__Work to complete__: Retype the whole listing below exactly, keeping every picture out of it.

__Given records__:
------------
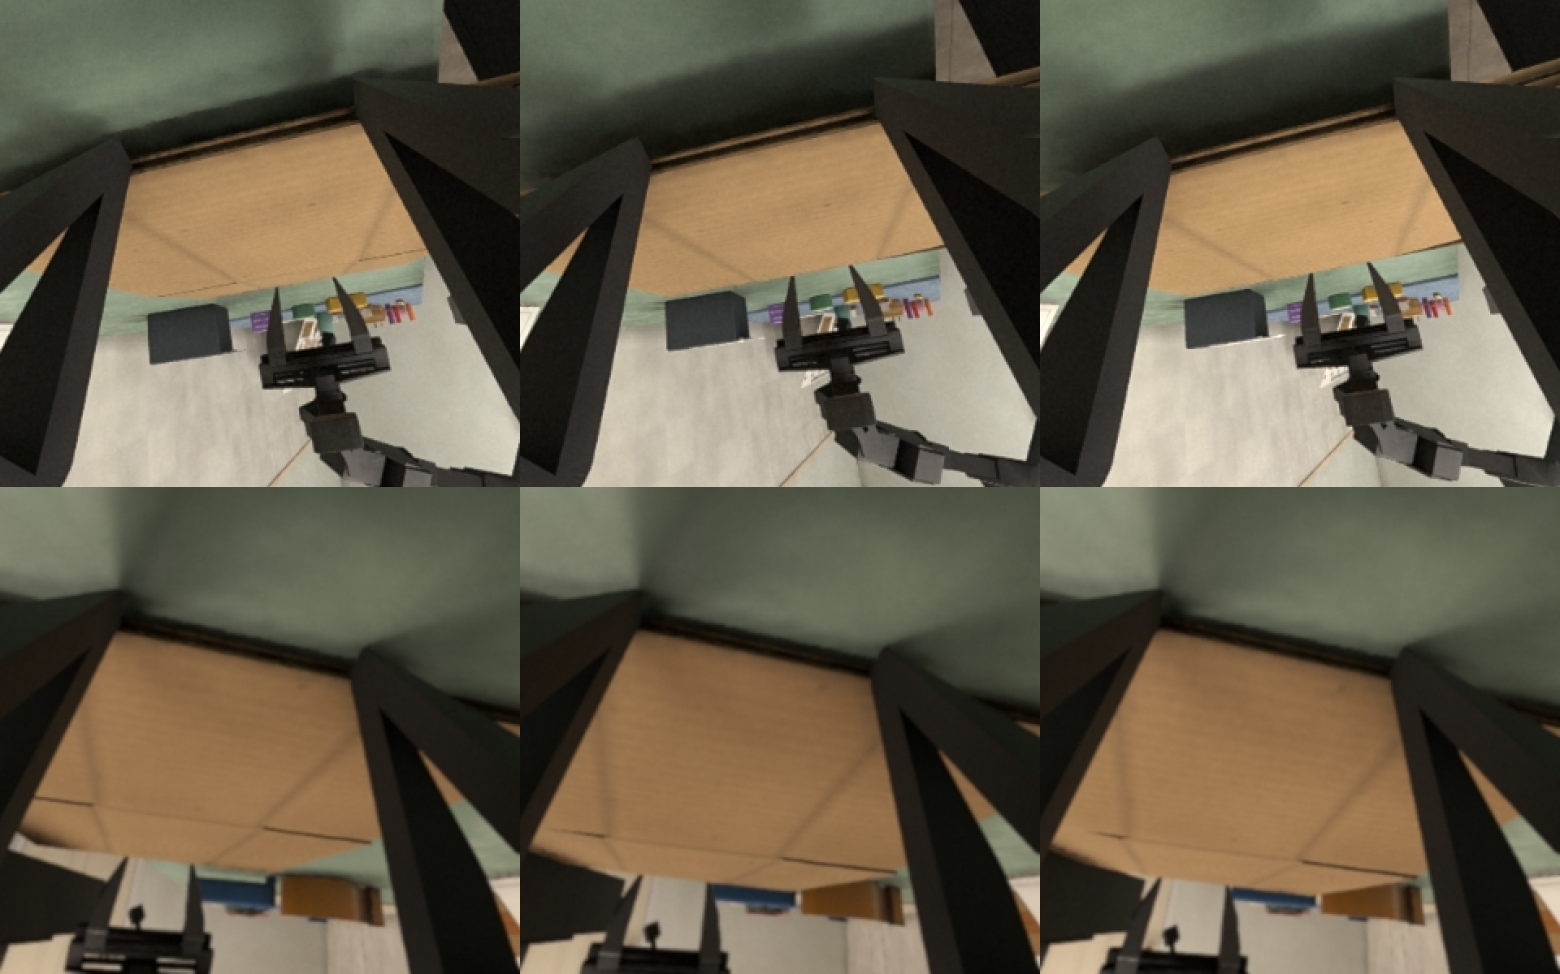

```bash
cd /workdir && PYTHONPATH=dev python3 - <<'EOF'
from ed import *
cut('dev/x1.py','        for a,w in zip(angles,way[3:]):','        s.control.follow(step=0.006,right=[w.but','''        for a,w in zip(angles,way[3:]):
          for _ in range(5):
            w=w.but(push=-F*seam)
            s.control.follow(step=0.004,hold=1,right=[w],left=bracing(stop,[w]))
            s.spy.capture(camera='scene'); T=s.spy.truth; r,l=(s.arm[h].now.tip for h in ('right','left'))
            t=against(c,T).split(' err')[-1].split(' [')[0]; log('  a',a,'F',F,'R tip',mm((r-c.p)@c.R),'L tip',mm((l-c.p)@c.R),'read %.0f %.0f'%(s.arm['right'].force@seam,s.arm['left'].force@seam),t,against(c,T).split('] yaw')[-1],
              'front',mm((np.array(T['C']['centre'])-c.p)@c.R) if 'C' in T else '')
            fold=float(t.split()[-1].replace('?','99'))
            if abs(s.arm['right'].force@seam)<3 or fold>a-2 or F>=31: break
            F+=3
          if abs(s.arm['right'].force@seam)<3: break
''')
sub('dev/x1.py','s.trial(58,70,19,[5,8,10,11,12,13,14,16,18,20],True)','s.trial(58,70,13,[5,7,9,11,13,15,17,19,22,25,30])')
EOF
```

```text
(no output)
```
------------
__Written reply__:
```bash
cd /workdir && PYTHONPATH=dev python3 - <<'EOF'
from ed import *
cut('dev/x1.py','        for a,w in zip(angles,way[3:]):','        s.control.follow(step=0.006,right=[w.but','''        for a,w in zip(angles,way[3:]):
          for _ in range(5):
            w=w.but(push=-F*seam)
            s.control.follow(step=0.004,hold=1,right=[w],left=bracing(stop,[w]))
            s.spy.capture(camera='scene'); T=s.spy.truth; r,l=(s.arm[h].now.tip for h in ('right','left'))
            t=against(c,T).split(' err')[-1].split(' [')[0]; log('  a',a,'F',F,'R tip',mm((r-c.p)@c.R),'L tip',mm((l-c.p)@c.R),'read %.0f %.0f'%(s.arm['right'].force@seam,s.arm['left'].force@seam),t,against(c,T).split('] yaw')[-1],
              'front',mm((np.array(T['C']['centre'])-c.p)@c.R) if 'C' in T else '')
            fold=float(t.split()[-1].replace('?','99'))
            if abs(s.arm['right'].force@seam)<3 or fold>a-2 or F>=31: break
            F+=3
          if abs(s.arm['right'].force@seam)<3: break
''')
sub('dev/x1.py','s.trial(58,70,19,[5,8,10,11,12,13,14,16,18,20],True)','s.trial(58,70,13,[5,7,9,11,13,15,17,19,22,25,30])')
EOF
```

```text
(no output)
```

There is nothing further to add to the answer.